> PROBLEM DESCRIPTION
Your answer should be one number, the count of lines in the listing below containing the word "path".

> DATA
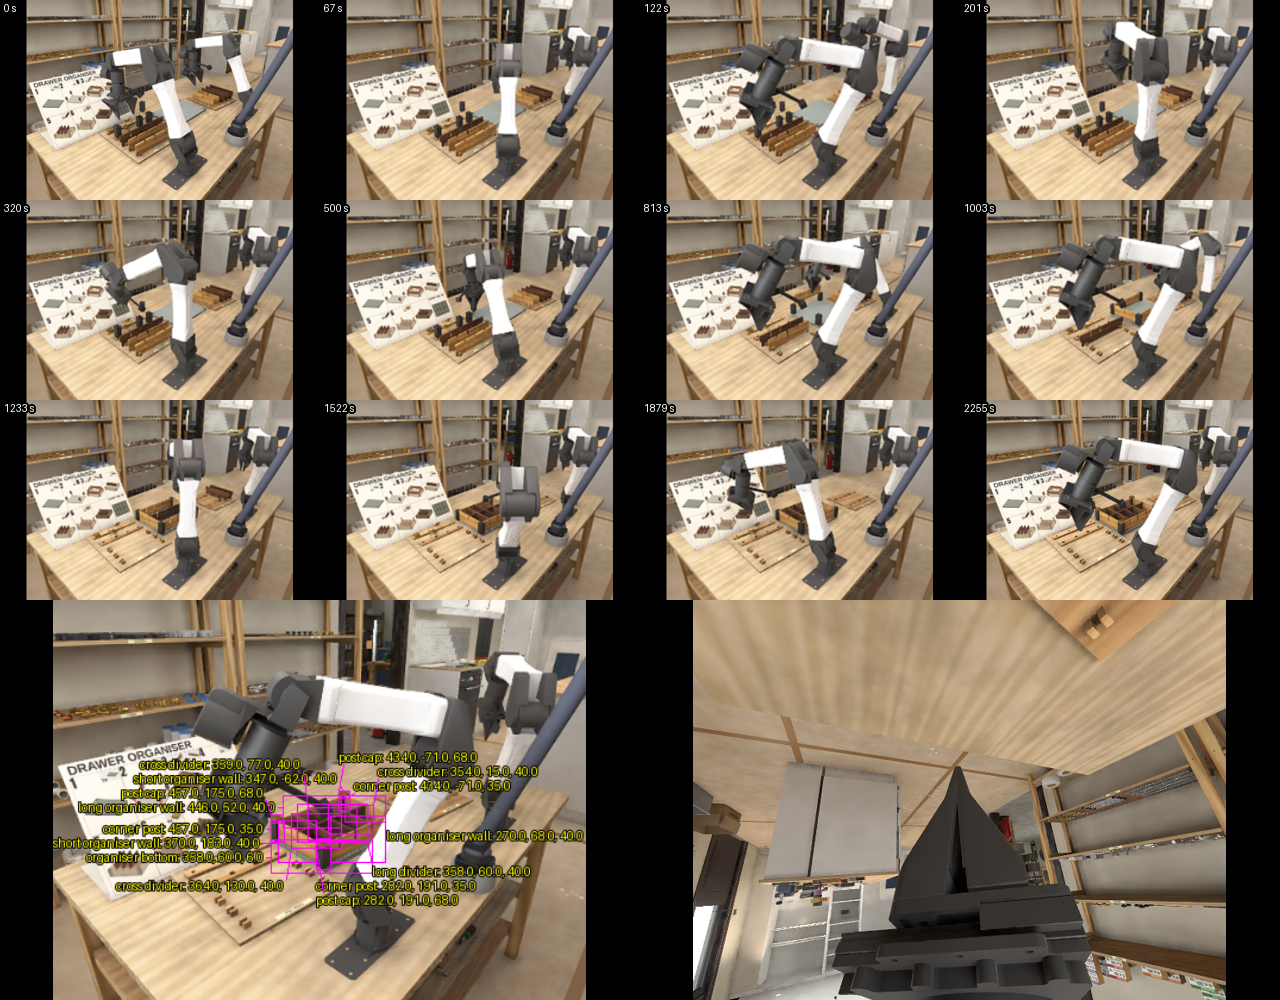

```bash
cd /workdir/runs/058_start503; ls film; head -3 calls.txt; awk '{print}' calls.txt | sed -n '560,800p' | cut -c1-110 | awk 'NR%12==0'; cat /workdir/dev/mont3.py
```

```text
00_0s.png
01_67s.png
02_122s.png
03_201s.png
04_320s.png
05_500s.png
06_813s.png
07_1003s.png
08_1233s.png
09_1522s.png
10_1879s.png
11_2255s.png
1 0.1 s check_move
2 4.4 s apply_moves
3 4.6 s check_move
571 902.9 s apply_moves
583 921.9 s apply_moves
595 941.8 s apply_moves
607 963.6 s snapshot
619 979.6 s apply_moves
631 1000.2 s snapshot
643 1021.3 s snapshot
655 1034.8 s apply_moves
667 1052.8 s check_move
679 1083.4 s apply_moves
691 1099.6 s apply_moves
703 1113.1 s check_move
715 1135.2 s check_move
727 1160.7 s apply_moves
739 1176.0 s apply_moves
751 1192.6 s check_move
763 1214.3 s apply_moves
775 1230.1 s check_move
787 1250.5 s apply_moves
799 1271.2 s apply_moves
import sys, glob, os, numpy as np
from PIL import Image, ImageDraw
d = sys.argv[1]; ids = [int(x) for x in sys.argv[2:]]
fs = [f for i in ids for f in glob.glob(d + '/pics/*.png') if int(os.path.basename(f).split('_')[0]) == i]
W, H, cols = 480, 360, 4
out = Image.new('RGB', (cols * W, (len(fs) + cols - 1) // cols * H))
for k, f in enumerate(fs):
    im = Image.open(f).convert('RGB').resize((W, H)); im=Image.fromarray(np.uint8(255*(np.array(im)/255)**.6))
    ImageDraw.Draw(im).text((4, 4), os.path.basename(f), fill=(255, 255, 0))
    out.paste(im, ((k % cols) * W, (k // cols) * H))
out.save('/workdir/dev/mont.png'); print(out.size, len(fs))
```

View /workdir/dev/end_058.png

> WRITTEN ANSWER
2